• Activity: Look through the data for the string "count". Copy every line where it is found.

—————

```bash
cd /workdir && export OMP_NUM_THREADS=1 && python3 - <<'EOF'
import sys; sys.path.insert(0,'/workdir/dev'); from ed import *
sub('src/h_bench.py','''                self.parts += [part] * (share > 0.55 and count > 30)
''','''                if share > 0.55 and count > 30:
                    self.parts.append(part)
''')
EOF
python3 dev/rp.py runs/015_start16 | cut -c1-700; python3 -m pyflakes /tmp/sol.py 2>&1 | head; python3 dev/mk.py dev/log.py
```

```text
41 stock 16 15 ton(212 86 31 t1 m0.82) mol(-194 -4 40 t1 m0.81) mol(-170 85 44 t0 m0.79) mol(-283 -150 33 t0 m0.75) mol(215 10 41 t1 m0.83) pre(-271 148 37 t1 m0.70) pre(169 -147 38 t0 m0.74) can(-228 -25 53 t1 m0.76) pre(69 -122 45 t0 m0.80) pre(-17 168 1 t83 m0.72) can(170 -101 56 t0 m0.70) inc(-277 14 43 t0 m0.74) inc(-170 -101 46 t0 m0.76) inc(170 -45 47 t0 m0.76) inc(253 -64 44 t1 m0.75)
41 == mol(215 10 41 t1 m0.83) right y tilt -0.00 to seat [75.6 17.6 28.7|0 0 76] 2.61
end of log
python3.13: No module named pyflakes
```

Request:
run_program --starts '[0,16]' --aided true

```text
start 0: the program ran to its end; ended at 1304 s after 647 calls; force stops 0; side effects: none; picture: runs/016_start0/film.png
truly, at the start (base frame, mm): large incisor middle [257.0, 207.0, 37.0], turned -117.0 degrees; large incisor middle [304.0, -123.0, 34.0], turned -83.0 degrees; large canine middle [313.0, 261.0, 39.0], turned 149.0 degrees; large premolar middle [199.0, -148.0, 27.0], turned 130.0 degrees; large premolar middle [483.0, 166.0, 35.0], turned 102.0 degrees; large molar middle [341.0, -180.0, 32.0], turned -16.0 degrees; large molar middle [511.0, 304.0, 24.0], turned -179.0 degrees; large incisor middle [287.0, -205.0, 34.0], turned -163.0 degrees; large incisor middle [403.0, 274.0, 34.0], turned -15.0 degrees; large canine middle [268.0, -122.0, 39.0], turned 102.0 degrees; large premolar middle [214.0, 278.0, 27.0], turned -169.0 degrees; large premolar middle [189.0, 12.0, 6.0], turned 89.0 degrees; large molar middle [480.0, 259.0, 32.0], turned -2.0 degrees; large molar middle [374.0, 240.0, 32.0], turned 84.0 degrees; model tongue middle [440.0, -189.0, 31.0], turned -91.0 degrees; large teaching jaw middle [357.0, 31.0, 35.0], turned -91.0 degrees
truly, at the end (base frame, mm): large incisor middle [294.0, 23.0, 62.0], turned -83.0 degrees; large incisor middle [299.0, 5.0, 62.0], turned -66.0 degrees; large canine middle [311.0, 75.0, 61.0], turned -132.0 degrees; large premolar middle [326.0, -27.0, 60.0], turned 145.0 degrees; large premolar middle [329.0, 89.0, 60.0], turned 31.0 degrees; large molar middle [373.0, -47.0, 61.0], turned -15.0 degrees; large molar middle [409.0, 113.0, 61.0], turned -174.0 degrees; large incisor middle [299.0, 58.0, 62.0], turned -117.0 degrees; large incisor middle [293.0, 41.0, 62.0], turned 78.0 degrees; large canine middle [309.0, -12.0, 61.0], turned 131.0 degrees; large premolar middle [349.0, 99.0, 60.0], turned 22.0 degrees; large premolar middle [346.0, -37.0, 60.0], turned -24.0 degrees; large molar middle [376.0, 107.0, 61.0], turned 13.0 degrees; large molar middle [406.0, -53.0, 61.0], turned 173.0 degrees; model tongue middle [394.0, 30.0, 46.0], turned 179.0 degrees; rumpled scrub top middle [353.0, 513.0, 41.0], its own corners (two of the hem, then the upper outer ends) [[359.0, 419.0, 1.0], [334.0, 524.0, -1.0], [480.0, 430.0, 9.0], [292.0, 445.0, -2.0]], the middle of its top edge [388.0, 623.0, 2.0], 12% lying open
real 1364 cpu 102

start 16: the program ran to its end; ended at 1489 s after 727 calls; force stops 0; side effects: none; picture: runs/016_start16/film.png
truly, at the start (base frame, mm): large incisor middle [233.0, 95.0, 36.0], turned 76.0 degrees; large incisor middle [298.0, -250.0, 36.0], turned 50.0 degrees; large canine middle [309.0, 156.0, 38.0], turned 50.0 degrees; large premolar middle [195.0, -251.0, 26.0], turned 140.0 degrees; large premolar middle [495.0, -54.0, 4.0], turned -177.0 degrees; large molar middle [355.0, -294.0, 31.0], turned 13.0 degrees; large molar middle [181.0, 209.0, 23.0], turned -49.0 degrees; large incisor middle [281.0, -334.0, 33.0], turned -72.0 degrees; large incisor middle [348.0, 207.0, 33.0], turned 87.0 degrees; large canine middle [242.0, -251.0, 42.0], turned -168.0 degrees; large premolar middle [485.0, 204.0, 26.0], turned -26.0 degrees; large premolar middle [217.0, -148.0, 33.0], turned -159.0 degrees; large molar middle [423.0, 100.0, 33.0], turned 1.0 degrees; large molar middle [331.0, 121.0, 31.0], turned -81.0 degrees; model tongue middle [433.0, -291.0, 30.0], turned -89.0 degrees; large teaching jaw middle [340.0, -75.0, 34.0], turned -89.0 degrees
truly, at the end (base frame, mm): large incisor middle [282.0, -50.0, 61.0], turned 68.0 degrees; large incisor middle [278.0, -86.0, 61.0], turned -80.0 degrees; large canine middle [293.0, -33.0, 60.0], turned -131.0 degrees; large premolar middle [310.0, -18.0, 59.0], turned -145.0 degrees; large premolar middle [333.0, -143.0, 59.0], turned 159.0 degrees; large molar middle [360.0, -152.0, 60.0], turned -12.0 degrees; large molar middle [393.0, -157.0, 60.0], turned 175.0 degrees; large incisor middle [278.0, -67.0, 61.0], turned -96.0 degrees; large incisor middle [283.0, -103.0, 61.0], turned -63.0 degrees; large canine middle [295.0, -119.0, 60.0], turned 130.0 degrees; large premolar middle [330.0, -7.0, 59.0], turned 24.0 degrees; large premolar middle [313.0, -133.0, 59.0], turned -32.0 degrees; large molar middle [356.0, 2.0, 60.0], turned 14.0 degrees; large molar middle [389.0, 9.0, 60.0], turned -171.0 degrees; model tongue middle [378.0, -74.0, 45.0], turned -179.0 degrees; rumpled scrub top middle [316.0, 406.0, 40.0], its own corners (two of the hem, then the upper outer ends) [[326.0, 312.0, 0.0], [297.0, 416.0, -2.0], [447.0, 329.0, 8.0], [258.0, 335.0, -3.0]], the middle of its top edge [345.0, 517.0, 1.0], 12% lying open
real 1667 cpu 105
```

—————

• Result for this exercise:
sub('src/h_bench.py','''                self.parts += [part] * (share > 0.55 and count > 30)
''','''                if share > 0.55 and count > 30:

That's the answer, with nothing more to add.